6 reasons to love battery storage now
Despite rapidly dropping costs, the economics of battery storage are often cast in future terms. A new report from the Rocky Mountain Institute, however, outlines the ways in which battery storage is already cost-effective and why it should be embraced now.
Utility executive should be at least somewhat familiar with the RMI’s “findings,” so there’s not a lot that’s particular new in the report. But the think tank did go to the trouble of identifying 13 services that batteries can perform to reach their fullest, most cost-effective potential, offering advocates new support for their selling points as they try to spread their gospel about storage.
Report co-author Jesse Morris equated using an energy storage battery for a single, primary use – for example, demand charge bill reductions for utilities – to building a hotel and selling only half of the rooms.
“Delivering a primary service only uses the battery five to 50-percent of the time. . You’re underutilizing the asset and leaving tremendous potential value on the table,” Morris said in the report.

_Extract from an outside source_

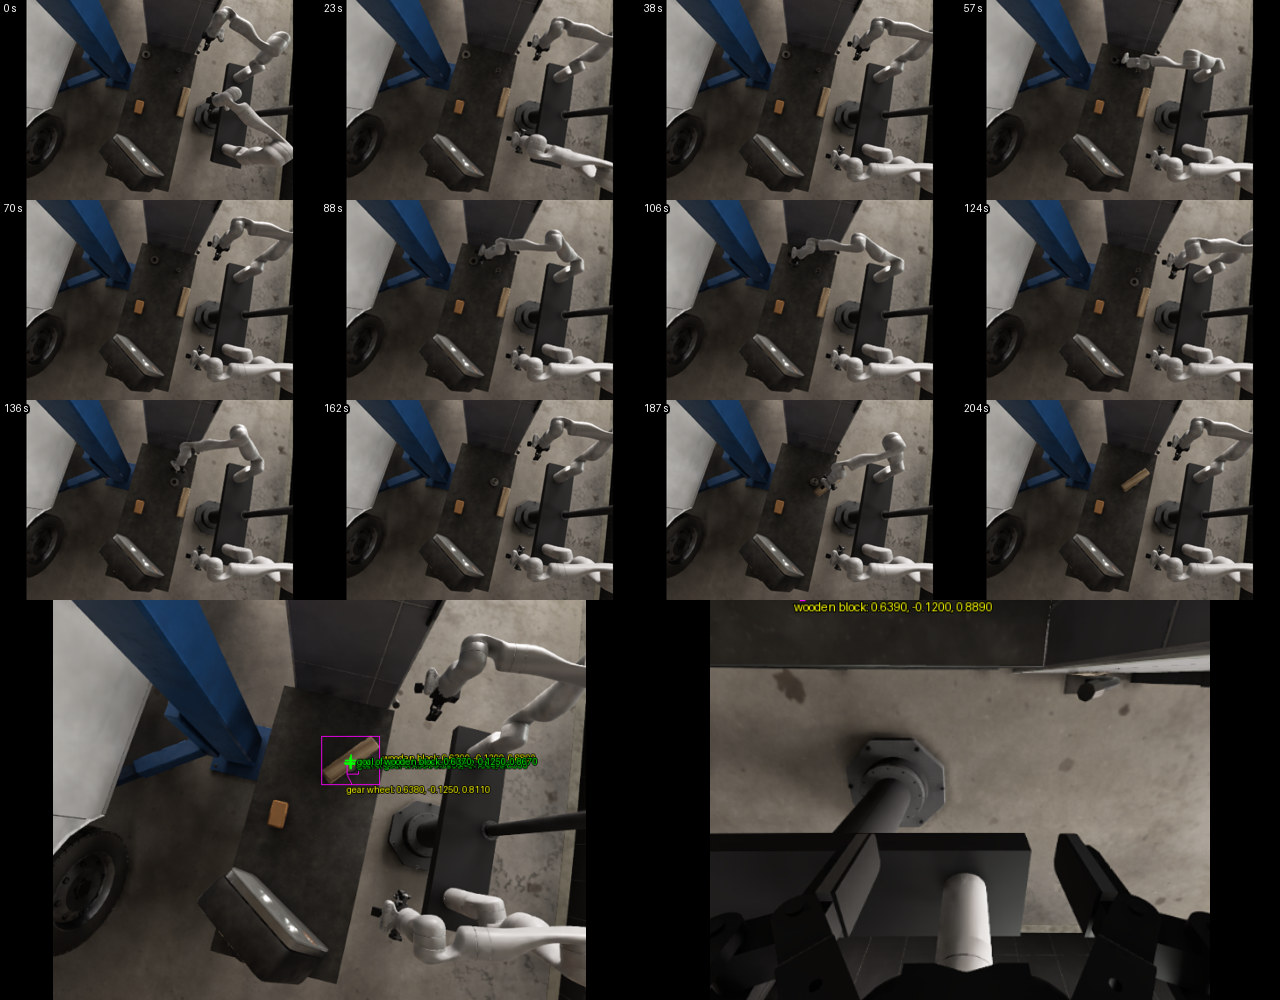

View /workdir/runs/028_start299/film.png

The report, however, acknowledges regulatory roadblocks remain to implementing the diverse services it suggest-among them, allowing batteries to deliver power to stakeholders at varying grid levels. To empower the grid to deliver the most efficient, cleanest and lowest-cost energy to all, the report calls for swift regulatory reform.
In the meantime, here are six reasons RMI thinks everyone should incorporate batteries into their lives now.
1. For customers, the range of benefits includes access to a backup power source, demand charge reduction and increased PV self-consumption.
2. For utilities, battery storage systems can help ease transmission congestion or allow for distribution deferral.
3. For independent system operators and regional transmission organizations, the systems can aid in frequency regulation, voltage support or even energy arbitrage.
4. There are various grid levels at which battery energy storage can be deployed to reach the maximum value to all stakeholders: behind the meter, at the distribution level or at the transmission level. However, the RMI report notes that the best possible value is seen when the system is located downstream in a behind-the-meter, customer-sited application – including electric vehicles. There, the storage system can deliver the widest variety of services to the electricity grid to the greatest mix of stakeholders.